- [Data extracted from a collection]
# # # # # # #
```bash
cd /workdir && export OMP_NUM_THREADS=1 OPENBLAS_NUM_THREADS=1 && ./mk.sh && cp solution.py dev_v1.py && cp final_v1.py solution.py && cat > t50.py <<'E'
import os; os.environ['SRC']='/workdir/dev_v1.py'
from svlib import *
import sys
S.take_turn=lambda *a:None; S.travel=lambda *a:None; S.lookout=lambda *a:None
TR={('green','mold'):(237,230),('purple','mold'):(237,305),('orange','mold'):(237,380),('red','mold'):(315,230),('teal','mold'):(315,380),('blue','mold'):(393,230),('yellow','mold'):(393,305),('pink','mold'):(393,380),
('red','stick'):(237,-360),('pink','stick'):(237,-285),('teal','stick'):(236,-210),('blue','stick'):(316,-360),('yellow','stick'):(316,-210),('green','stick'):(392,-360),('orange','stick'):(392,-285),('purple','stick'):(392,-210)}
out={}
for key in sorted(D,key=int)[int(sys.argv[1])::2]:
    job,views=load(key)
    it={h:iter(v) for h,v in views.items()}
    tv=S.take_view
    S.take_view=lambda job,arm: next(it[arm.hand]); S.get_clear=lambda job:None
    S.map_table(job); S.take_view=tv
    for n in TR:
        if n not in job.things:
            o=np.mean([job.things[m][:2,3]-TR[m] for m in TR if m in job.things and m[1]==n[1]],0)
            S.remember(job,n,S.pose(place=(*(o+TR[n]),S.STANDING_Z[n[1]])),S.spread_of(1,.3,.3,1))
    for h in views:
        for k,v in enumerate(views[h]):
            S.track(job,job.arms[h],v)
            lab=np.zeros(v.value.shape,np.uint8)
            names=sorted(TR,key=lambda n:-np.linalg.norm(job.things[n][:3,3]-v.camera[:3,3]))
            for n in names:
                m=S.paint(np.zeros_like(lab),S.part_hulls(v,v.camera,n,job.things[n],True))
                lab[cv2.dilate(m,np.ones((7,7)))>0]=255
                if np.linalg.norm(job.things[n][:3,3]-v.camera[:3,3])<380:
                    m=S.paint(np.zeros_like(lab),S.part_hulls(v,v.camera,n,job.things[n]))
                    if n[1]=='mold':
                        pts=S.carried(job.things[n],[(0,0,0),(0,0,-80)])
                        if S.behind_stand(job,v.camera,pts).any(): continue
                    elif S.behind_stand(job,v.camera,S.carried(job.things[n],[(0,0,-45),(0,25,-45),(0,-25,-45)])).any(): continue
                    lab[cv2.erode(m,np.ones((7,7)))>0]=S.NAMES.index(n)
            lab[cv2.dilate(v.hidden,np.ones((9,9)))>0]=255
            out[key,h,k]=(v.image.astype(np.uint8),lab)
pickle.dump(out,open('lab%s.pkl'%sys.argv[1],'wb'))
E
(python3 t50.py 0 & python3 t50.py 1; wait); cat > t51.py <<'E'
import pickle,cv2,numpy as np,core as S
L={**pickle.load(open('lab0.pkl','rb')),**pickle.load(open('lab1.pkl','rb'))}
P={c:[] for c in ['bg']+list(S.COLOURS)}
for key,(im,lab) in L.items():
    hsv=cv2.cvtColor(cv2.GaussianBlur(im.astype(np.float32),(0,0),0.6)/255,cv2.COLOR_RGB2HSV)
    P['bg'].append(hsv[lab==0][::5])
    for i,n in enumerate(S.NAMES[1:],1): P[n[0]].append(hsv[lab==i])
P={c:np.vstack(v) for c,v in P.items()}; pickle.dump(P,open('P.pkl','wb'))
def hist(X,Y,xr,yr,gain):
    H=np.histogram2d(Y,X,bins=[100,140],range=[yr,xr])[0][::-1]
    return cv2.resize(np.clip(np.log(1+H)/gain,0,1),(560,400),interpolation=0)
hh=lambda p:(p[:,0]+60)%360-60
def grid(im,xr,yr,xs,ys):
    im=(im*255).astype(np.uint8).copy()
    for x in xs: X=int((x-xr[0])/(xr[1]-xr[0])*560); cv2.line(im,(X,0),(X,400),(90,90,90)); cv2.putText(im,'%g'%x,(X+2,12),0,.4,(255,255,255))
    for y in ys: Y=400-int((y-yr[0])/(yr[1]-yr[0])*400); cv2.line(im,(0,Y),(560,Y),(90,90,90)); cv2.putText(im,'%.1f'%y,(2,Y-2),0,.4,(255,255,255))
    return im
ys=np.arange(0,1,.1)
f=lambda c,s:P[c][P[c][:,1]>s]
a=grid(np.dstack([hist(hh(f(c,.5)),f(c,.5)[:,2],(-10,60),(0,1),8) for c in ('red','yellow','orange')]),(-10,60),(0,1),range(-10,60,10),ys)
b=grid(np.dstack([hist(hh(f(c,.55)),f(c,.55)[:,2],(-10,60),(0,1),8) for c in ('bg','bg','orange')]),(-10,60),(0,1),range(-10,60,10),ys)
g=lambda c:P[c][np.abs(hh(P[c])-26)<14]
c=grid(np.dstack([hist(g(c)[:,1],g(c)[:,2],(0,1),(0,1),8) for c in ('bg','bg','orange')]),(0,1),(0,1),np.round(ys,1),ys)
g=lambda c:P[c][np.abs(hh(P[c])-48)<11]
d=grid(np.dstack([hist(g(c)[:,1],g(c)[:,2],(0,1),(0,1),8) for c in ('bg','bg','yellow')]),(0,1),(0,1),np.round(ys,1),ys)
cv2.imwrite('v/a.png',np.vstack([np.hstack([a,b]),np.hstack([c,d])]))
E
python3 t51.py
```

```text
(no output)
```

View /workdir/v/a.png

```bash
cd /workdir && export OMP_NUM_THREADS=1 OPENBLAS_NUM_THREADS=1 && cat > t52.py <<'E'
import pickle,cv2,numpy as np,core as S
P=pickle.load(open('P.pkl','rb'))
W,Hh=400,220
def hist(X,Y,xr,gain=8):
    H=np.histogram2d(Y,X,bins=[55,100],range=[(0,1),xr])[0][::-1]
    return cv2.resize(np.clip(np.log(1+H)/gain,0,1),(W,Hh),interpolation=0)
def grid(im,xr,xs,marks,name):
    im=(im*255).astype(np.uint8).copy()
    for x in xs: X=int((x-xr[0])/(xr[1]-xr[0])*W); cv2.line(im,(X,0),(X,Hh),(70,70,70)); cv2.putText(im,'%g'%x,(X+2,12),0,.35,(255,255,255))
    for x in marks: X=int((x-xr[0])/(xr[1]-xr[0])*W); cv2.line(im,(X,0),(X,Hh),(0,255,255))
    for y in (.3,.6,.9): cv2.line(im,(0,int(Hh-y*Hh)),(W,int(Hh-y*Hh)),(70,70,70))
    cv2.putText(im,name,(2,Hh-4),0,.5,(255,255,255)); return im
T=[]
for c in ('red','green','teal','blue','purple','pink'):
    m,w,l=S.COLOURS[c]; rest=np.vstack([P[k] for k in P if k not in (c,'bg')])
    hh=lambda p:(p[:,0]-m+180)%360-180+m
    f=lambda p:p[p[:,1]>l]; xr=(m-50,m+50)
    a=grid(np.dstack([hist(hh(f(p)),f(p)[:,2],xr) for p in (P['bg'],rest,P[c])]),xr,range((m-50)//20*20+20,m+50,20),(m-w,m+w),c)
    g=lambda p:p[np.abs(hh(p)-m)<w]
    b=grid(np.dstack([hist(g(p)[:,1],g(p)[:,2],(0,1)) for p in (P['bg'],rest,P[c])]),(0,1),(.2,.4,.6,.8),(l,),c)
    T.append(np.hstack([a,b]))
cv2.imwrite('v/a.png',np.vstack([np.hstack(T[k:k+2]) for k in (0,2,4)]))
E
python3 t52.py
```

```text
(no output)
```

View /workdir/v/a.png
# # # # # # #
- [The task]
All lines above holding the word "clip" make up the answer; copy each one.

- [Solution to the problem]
    return cv2.resize(np.clip(np.log(1+H)/gain,0,1),(560,400),interpolation=0)
    return cv2.resize(np.clip(np.log(1+H)/gain,0,1),(W,Hh),interpolation=0)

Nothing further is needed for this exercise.